It’s definitely an unintended feature, but I don’t want to go through the trouble of programming a custom player-list just for the sole purpose of being able to obscure myself from players.
There’s also not being able to hide yourself from the player-list in the ESC menu anymore due to this change, which makes a custom player-list redundant if people happen to check it.
Please don’t change that! I think it could cause a lot of confusion for things like accessing the Player’s userID to save data to a datastore upon PlayerRemoving, for example.
I think this only changes what happens when you manually call Player:Destroy, it shouldn’t change .PlayerRemoving's behaviour.
The exact issue with unintended behaviour is that it mostly is or results in a bug (or bugs). Maybe you should look for a feature a request (or make one) to get intended behaviour into Roblox to hide developer’s usernames from the leaderboard and Esc menu player list (this would also probably prevent chatting or voicechat, now that I think about it, as the old behaviour would have prevent players from reporting developers).
yay no need to use kick anymore! But, will other players be able to disconnect other players through the client? It seems like a security issue to allow that inside the client?
I’m certain nothing has changed on that end, deleting a player on the client will just result in them being deleted only on that client, but will stay as normal for everybody else.
I think it’s worth bringing up here in this thread as that’s what some people used this behavior for. Outside of it, I can’t really think of any other use case for this.
Please just destroy the Player. When examined in context, it’s wholly nonsensical that Players and their characters are still not being properly cleaned up. :Destroy() has been the standard for destructing instances for roughly a decade now. Very few scripts rely on the Player instance’s connections to persist after the player has disconnected. Many scripts have memory leaks, because their creators assume that these instances will be destroyed.
The decision here should be clear. Roll the update out as a beta to give developers ample time to check over their code, and then push the change. If there are systems on Roblox’s end standing in the way of this, they should gradually be updated in preparation of meeting this goal.
While good, this change is a bit of a bummer for me, as my favorite game I’ve made relied on exploiting this oversight in a couple of ways to confuse the player and add to its strangeness, with things like completely deleting the CoreGui menus or preventing the game from appearing on your “Last Played” page.
Then again, these behaviors could very well be used maliciously, so props to you I suppose.
Not to devalue the issue, but I think it’s worth noting that these connections only linger if a circular reference is formed with the instance that the signal connection belongs to.
As such, the code pattern you mentioned should only leak if the Player, or some object which strongly references the Player, is accessed from within the function connected to .CharacterAdded.
-- Irreproachable, as far as memory leakage dictates concern
Players.PlayerAdded:Connect(function(Player)
local PlayerName = Player.DisplayName
Player.CharacterAdded:Connect(function(Character)

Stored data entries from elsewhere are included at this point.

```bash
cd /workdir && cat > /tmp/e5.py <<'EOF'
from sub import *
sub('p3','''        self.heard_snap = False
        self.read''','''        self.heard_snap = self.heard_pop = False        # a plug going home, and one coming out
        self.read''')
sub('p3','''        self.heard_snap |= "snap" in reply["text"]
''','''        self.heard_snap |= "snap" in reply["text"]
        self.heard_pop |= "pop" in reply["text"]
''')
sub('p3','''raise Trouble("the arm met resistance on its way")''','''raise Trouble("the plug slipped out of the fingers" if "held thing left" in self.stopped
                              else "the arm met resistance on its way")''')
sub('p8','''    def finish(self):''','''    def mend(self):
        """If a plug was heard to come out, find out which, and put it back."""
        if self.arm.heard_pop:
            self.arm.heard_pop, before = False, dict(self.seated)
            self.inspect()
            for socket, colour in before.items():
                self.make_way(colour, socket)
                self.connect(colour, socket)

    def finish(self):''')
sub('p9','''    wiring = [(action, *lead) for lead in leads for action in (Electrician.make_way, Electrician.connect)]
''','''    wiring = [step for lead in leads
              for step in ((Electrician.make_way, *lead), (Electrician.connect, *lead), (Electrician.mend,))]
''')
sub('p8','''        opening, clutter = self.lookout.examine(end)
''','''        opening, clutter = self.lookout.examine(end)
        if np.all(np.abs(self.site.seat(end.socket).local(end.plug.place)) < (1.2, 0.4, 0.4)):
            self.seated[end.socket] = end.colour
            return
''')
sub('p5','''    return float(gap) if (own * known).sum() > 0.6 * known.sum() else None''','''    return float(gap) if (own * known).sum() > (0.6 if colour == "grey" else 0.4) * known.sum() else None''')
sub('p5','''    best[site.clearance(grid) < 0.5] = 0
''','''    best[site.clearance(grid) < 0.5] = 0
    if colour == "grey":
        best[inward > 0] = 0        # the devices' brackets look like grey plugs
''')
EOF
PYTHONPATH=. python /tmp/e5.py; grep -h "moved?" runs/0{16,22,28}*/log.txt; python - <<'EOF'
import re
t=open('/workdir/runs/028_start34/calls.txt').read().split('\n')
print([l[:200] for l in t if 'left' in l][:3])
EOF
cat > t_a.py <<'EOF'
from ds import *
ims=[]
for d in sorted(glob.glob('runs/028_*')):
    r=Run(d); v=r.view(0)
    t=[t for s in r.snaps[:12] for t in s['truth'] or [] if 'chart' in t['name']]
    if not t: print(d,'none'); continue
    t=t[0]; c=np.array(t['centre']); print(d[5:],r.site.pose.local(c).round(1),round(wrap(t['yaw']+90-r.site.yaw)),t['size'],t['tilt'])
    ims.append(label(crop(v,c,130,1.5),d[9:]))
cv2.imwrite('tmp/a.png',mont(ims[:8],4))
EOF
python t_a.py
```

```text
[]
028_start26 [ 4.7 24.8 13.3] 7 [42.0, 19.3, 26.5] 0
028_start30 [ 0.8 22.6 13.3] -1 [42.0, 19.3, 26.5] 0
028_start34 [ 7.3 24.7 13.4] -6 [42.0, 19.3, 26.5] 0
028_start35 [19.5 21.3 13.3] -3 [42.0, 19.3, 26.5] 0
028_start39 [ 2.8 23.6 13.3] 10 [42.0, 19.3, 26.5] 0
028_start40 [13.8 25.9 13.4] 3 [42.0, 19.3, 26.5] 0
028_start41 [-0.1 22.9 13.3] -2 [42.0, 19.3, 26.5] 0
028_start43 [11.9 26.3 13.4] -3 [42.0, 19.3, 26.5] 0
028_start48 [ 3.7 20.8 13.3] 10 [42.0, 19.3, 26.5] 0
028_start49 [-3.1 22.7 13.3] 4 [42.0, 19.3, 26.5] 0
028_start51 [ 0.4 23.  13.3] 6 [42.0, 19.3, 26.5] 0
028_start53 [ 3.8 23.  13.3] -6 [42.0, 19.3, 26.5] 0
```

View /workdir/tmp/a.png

print(PlayerName.."'s character has spawned!")
end)
end)
-- Causal of memory leak, as closure references Player
Players.PlayerAdded:Connect(function(Player)
Player.CharacterAdded:Connect(function(Character)
print(Player.DisplayName.."'s character has spawned!")
end)
end)
You can safely reparent (including to nil) or destroy a character model (it may - however - cause issues with the control scripts). If you destroy a character model, it will not be recreated until LoadCharacter is called.
This is a good change. Players should be kicked when their player object is destroyed. Otherwise, their character would be destroyed and they would be stuck watching everybody else. This was a bug, so it was going to be fixed eventually.